BOSTON (CBS) — It was a routine hospital visit for Ed Lukaszewicz, but what wasn’t routine was seeing the line of nurses outside Tufts Medical Center. That’s because the approximately 1,200 nurses at Tufts Medical Center were locked out after their 24-hour strike ended Thursday morning.
“It was a little intimidating getting him in, we had trouble getting him out of the car,” said daughter-in-law Lee Lukaszewicz.
It was a nurse on the line who came to his aid, as the striking nurses say it’s still all about their patients in the midst of the strike over salaries, staffing levels and preserving pensions.
“This is a different role for all of us,” said nurse Jean Probert. “We want to be in the hospital taking care of our patients.”

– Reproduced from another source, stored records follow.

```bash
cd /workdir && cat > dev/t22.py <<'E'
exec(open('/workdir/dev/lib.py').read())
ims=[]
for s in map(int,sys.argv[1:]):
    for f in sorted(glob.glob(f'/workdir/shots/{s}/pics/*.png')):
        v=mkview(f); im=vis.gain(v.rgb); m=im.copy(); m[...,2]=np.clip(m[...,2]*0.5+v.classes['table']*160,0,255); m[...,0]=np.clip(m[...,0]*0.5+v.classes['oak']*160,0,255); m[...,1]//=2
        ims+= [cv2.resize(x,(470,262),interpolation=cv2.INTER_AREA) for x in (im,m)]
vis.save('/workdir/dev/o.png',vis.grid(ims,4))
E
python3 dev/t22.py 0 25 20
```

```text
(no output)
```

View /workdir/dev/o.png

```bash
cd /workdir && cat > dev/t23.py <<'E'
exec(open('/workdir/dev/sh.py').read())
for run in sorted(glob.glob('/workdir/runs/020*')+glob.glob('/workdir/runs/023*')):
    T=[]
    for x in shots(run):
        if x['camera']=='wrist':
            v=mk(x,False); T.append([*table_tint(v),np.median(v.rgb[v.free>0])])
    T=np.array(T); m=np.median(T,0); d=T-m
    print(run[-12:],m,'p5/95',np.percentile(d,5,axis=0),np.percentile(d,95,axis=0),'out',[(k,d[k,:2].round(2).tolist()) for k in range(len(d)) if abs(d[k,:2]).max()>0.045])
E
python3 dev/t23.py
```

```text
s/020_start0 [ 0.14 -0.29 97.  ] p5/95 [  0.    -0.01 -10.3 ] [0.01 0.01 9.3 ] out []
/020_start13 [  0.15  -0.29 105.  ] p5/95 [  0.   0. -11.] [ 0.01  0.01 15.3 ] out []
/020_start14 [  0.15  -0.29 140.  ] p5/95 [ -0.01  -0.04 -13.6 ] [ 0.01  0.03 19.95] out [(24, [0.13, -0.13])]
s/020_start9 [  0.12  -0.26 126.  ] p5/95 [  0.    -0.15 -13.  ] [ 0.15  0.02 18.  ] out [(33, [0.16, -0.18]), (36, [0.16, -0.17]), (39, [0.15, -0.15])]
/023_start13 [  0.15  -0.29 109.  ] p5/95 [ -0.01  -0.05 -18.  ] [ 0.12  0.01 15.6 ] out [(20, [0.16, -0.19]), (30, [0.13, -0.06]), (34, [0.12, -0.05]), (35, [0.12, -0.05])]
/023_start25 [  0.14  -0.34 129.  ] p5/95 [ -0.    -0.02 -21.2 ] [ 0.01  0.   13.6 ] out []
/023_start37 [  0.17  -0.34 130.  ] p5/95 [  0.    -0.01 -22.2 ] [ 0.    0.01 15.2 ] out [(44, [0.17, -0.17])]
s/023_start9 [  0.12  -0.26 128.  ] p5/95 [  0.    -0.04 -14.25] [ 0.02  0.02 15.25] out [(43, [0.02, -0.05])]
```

Extra security at the front door assisted patients through the picket line that nurses hoped would end today. They marched to the front door at 7:00 a.m. but were turned away.
Hospital officials say they knew in advance that replacement nurses had to be contracted for five days.
WBZ reported on July 1 that the nurses expected a lockout if they went on strike, even though striking nurse Denise Clements claimed the nurses weren’t properly informed.
“We haven’t gotten official notification of a 4-day lockout. So all of our peers are coming in for 7 a.m., hoping that cooler heads prevail and everyone get back to our patients and do what we love to do best – provide safe, skilled care,” Clements said.
Explaining the hospital’s action, Chief Nursing Officer Terry Hudson-Jinks said the hospital prepared for the strike.
“This is what we had to do to ensure the safety of our patients. They were well aware of that,” Hudson-Jinks said.
At an afternoon news conference the Head of Surgery, Dr. William Mackey, said “Our biggest surprise is that it’s been business as usual.”
Tufts Cardiologist Dr. Andrew Weintraub says that the replacement nurses are professionals.
“They performed superbly. The experience and expertise is evident the moment they stepped in. They performed in lock-step in taking care of these patients,” Weintraub said.
While many patients tell WBZ-TV that staff is helpful inside, there were bumps in the road with a replacement nurse for Joan Holske, whose fiancée had a recent stroke.
“It took her three times to figure out medications, she didn’t know the protocols and equipment. She was nice enough but it was a little uncomfortable.”
Striking nurse and Co-Chair of the Massachusetts Nurse’s Association Bargaining Unit Barbara Tiller says she’s concerned about reports of unsafe conditions.
“I’m really frustrated, we’ve heard about a lot of unsafe situations going on in there and they’re choosing to continue that,” Tiller said.
Hospital officials say they have set up a command center during the strike, and have a large support staff to help the replacement nurses. But as anxious as nurses are to get back on the job, their patients are as well.
“I want nurses that have been here a while, that know what they’re doing and know the patients coming in,” said patient Georgia Green.
Hospital officials say no further contract talks have been scheduled, and it’s unlikely they will be until after Monday when the striking nurses will be allowed back on the job.